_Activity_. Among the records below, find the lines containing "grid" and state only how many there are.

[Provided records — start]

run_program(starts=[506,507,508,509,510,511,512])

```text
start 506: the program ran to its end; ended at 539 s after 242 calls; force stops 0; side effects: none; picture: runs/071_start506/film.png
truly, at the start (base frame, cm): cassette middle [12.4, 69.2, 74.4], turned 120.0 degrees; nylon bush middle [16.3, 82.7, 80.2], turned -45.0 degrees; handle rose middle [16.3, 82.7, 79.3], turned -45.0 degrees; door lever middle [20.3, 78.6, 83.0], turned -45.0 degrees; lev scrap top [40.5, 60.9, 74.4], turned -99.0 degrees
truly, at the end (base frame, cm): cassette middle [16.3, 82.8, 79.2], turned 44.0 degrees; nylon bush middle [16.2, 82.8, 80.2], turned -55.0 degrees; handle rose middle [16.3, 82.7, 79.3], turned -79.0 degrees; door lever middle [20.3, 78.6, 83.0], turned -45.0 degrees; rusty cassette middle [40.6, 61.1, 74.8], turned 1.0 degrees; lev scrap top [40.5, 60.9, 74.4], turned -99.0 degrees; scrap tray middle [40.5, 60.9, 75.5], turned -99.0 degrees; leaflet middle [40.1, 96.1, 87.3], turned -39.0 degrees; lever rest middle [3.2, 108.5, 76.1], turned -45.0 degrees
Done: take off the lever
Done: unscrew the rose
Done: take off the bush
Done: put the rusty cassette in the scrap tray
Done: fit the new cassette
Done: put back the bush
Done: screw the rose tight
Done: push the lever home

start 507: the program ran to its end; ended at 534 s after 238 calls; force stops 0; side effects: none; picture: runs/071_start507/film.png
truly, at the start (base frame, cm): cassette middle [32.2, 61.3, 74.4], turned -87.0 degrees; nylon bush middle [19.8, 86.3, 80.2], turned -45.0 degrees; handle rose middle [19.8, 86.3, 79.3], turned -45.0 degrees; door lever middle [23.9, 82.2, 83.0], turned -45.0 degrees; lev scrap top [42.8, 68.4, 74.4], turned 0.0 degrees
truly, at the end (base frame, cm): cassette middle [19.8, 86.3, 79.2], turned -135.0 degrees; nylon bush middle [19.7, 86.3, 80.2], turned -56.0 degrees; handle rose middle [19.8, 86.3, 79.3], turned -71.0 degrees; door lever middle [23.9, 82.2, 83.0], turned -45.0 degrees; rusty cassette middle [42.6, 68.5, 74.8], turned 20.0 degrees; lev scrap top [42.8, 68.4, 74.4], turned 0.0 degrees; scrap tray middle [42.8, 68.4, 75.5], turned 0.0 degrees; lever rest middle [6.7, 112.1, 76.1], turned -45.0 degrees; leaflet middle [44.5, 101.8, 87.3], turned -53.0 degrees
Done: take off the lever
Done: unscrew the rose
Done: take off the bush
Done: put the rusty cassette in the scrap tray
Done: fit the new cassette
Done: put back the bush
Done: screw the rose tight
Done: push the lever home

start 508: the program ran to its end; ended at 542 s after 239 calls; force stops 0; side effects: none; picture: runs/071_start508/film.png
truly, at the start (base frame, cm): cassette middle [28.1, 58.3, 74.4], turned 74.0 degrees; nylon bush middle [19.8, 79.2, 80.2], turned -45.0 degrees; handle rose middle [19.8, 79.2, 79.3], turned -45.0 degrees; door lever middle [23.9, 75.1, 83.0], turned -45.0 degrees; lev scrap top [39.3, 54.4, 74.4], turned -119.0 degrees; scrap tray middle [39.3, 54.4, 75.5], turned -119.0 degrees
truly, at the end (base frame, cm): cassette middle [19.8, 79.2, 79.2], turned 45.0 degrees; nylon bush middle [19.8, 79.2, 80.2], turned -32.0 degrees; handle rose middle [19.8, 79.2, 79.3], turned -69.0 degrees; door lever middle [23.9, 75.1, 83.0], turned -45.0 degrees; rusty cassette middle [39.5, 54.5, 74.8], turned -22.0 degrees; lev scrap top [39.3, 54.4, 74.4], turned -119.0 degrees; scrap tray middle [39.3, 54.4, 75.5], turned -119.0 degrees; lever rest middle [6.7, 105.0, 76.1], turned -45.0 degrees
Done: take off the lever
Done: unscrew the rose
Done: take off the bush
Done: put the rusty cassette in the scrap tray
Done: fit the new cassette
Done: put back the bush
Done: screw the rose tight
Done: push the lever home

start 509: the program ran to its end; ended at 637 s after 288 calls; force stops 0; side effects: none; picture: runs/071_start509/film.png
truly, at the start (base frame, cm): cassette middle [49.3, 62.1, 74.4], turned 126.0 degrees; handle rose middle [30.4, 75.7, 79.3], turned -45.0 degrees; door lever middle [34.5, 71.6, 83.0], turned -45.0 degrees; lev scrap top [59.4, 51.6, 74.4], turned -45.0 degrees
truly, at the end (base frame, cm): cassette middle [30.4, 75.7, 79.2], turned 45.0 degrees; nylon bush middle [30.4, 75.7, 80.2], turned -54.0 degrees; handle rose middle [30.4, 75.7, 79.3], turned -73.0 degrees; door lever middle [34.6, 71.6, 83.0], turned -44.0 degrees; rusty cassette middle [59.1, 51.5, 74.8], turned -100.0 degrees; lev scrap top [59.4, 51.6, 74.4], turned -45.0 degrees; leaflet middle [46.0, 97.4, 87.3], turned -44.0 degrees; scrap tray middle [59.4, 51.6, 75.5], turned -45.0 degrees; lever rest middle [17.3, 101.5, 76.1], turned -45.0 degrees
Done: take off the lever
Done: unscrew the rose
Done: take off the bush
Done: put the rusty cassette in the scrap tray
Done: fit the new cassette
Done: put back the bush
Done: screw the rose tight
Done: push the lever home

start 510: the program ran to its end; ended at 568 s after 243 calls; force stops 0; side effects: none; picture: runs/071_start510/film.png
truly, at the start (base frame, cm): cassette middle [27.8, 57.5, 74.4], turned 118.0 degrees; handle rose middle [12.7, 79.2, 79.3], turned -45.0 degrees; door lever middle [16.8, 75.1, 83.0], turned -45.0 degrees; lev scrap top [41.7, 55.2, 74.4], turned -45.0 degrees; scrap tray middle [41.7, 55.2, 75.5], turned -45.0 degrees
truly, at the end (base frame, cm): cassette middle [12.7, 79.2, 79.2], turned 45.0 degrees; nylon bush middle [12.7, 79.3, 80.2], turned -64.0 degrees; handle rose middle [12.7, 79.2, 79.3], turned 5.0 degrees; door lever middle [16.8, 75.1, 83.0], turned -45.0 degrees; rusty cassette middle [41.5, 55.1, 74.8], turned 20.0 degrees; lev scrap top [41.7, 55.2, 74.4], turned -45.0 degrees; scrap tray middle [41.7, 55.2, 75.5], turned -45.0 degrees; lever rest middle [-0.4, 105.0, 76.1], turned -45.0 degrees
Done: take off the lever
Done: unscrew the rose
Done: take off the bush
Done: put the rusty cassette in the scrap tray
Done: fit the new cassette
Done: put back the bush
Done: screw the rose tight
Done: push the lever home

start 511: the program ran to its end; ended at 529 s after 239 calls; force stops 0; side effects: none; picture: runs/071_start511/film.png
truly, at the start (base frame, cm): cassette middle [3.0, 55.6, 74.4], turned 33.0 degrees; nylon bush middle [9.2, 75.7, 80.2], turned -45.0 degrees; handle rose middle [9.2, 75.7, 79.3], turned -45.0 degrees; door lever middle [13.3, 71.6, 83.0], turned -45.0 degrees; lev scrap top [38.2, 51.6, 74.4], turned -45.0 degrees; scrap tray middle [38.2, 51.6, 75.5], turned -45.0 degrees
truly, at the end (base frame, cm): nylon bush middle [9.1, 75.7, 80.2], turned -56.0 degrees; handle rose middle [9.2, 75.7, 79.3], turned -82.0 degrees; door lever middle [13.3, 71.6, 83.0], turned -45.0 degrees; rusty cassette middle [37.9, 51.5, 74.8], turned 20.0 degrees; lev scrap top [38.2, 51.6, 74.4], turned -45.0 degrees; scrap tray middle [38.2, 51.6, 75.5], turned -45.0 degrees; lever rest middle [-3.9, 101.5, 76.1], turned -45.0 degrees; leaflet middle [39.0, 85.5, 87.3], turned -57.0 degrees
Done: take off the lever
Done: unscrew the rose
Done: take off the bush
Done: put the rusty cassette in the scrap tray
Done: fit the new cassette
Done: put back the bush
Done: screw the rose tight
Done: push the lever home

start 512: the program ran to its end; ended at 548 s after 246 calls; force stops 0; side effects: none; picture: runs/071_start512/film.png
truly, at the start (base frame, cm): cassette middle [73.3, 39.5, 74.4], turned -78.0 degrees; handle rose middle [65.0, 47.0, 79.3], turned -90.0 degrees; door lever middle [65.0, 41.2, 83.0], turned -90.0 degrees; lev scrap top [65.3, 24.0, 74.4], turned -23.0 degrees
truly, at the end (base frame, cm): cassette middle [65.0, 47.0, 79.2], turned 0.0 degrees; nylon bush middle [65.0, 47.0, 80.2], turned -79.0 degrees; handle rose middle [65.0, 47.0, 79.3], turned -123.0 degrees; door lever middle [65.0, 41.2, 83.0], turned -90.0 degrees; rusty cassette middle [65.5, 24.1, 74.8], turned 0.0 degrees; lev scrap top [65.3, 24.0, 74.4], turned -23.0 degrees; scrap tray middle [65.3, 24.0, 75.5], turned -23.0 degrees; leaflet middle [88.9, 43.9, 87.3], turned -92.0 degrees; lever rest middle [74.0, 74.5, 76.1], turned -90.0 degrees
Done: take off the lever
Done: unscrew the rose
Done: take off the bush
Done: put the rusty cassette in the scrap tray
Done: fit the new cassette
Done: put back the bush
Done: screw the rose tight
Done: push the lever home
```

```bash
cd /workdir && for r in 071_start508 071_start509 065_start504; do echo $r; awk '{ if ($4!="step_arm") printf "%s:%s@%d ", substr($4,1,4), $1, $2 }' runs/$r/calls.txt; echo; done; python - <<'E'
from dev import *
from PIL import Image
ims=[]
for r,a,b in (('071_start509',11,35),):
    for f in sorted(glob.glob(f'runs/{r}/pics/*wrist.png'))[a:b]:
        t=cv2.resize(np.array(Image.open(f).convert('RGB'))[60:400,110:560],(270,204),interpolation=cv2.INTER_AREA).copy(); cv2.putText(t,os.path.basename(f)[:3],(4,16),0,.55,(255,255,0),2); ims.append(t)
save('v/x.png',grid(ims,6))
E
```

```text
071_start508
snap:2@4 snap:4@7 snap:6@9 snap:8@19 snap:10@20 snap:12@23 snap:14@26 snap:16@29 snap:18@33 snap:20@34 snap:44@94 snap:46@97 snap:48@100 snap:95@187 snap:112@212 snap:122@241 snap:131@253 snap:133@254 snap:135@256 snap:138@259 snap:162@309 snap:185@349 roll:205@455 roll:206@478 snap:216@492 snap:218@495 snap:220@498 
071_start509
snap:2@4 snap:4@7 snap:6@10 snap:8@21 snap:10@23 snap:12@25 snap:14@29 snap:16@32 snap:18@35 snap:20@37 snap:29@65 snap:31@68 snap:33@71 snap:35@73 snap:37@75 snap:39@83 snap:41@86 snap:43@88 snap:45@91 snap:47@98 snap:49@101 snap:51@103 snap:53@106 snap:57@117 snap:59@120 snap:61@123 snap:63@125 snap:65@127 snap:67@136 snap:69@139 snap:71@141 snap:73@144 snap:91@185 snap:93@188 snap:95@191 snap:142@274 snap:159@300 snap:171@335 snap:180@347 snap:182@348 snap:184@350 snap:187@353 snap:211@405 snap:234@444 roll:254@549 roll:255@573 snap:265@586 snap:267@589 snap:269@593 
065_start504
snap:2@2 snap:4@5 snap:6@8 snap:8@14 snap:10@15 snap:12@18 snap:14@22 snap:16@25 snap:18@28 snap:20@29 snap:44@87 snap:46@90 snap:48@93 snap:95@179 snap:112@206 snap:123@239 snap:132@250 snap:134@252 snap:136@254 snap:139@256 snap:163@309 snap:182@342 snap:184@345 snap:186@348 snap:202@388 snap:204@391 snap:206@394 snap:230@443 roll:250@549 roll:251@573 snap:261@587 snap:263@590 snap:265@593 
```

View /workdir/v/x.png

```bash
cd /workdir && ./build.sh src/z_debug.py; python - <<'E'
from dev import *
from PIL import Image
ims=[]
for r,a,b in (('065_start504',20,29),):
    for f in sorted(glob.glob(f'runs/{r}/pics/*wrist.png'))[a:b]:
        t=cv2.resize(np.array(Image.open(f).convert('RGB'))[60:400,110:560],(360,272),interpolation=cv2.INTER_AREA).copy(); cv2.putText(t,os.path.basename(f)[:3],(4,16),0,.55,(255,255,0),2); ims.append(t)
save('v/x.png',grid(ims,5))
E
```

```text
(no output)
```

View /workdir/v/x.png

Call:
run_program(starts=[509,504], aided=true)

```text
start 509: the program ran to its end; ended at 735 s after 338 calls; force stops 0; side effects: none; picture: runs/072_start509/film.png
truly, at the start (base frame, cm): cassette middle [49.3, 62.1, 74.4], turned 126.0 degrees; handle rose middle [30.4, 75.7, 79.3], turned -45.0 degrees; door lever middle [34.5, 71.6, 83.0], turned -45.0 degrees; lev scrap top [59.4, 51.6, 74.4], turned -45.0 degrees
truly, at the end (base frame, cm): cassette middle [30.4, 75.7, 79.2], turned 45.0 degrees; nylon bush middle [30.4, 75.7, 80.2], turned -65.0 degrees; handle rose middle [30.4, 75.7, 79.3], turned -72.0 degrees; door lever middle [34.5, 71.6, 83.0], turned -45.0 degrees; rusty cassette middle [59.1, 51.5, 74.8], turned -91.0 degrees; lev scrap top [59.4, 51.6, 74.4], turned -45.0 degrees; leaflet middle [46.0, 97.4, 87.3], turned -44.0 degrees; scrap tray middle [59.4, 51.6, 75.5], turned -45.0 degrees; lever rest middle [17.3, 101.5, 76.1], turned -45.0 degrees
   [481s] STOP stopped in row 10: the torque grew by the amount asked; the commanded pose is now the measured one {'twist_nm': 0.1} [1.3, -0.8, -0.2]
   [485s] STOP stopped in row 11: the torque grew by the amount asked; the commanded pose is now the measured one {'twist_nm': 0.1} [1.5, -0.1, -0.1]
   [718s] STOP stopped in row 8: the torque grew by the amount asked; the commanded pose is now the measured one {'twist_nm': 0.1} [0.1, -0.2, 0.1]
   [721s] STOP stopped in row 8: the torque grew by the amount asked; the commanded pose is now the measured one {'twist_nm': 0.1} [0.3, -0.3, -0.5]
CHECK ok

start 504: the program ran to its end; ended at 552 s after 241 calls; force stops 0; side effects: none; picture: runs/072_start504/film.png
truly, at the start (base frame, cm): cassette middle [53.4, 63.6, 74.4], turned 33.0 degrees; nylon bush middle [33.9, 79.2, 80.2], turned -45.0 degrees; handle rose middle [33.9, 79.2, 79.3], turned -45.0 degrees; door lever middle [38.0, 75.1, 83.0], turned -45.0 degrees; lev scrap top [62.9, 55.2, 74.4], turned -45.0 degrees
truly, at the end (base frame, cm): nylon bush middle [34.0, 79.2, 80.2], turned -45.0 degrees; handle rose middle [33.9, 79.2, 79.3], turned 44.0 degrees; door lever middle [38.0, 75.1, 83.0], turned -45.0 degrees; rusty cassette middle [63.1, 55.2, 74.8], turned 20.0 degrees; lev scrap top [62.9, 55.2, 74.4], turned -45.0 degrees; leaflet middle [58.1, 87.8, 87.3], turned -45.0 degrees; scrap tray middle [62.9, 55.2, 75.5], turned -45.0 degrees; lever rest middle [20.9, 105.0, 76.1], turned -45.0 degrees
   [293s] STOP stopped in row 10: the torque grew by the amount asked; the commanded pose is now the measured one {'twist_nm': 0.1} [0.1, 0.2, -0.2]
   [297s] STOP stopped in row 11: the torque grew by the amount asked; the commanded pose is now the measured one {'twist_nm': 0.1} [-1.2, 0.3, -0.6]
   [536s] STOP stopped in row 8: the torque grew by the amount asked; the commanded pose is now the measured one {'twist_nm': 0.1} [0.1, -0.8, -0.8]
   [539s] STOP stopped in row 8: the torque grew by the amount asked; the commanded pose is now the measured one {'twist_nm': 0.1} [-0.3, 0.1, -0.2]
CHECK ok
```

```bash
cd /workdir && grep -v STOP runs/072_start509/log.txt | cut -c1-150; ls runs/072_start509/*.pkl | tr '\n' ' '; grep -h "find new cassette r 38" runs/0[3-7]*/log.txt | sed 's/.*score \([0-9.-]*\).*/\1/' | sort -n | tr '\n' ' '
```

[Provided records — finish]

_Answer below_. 2